Aussie man fumes over nasty note left on wife's car

The note was found after a particularly cold night in South Australia.

An infuriated man has blasted a stranger who left a nasty note on his wife’s car, accusing them of treating their animals poorly.

The couple, from Murray Bridge in South Australia, found the note after temperatures dropped lower than average on Monday morning.

“Your [sic] a lousy human,” the handwritten note began. “4°C — (under) 2°C and dogs outside. F**k me, what a c**t.”

Funnily enough, the insult-ridden note was penned on a business’s letterhead which reads ‘with compliments’ along the top.

The handwritten note that reads:
The note was left on their car after a particularly cold night. Source: Facebook/Getty

As the owner of the dogs had no way to respond to the anonymous note writer, he instead took to his local Facebook page to issue a furious response.

“To the d**khead who left this note on my wife’s car this morning, you know nothing about my dogs, they have kennels inside a shed as well as outside, not that it has anything to do with you,” he wrote.

“Also, we know who you are because the people across the road has CCTV. If you are so concerned about my dogs go up and pat them, d**khead.

“You must have been busy this morning writing notes to everybody that has dogs outside.
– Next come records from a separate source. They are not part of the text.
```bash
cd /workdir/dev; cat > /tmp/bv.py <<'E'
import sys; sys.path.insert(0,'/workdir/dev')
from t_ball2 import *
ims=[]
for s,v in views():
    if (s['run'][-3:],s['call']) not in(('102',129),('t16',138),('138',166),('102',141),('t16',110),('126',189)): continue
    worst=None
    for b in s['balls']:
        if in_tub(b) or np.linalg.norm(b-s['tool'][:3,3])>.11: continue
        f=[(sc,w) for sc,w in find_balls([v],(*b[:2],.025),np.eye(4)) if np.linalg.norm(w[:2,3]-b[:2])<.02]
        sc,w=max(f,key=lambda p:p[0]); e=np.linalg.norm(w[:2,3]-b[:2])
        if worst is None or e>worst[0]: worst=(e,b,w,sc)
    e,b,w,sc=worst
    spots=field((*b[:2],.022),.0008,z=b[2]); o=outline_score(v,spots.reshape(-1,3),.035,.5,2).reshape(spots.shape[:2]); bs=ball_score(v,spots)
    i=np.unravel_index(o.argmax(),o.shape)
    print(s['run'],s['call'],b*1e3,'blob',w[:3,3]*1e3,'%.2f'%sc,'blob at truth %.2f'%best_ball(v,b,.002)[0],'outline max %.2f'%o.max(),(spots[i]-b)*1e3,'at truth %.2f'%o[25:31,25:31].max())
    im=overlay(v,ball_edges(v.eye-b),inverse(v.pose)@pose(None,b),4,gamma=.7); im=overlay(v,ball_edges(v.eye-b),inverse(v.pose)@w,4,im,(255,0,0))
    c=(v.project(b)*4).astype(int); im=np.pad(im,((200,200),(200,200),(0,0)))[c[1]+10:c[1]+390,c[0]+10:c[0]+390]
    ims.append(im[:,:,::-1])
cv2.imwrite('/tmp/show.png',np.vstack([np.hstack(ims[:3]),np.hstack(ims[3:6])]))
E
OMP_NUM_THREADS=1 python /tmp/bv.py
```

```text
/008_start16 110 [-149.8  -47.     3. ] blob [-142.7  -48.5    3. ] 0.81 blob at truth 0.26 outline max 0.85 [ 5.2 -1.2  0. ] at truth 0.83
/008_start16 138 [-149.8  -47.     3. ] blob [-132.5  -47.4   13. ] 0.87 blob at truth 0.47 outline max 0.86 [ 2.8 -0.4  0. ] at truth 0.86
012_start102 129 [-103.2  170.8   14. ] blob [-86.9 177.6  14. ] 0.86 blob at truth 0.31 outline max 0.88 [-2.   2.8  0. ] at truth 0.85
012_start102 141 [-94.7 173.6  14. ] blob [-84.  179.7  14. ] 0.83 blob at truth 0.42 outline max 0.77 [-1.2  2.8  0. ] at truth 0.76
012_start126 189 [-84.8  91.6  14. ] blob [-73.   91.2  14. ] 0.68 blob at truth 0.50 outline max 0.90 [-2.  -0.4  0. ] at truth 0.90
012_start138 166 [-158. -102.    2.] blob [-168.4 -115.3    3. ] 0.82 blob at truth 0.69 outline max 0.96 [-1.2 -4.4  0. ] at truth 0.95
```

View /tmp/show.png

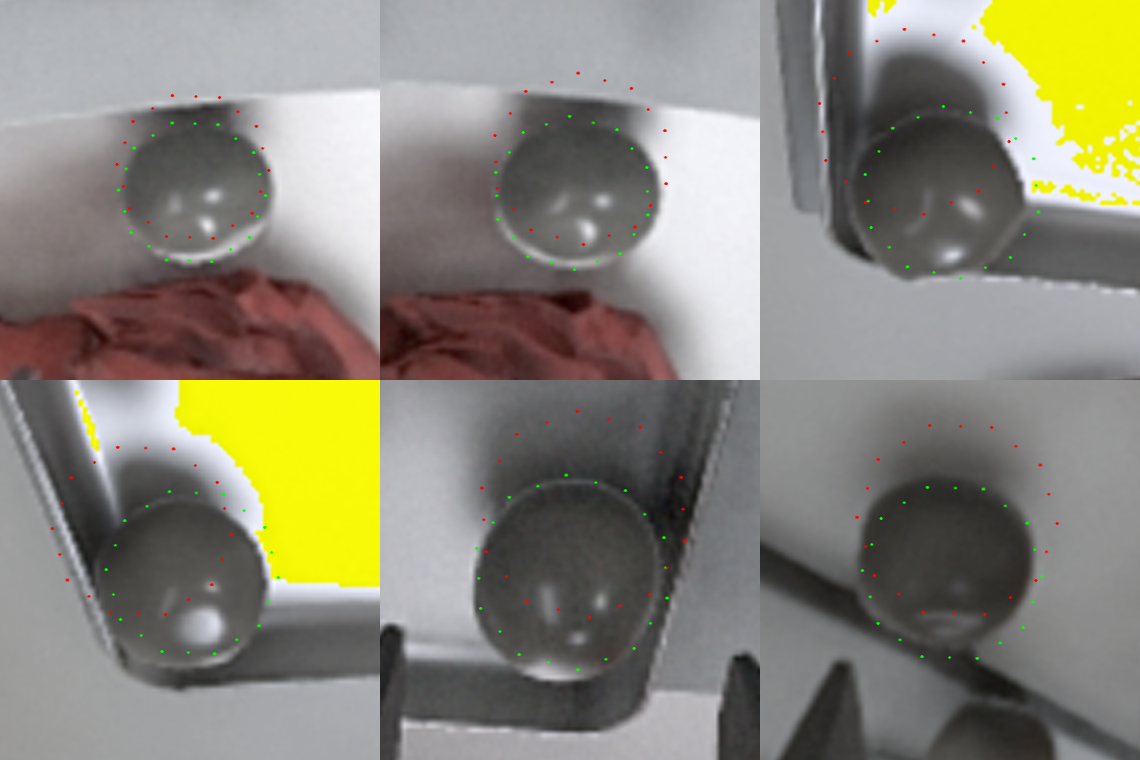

What the f**k was you snooping around that time of the morning anyway?”

Most Facebook users agreed the note writer was in the wrong, saying their dogs prefer to sleep outside.

"Crazy how dogs and other animals survive in the wild," one wrote.

"WTF. My 2 dogs sleep outside and keep warm together in their large crate, and extra dog bed... so what.. how rude to do that to you," another said.

Someone else questioned who goes on a walk with paper and a pen.

Are kennels enough to keep dogs warm?

Sadly, the RSPCA sees a spike in cases of neglect during winter and offered some advice: "If it’s too cold for you, there’s a good chance it’s too cold for your pets too."

They said short-coated, elderly, young, underweight and unwell animals are especially vulnerable during low temperatures, and animals who sleep outside should always have proper shelter from the elements.

Outdoor pets may require more food in winter, as it takes more energy to regulate their body temperature in the cold, and it's recommended that if the weather is likely to drop below zero degrees, metal water bowls should be replaced with plastic ones to stop your pet's tongue from sticking to the bowl.

If you notice an animal in distress, call your local RSPCA hotline.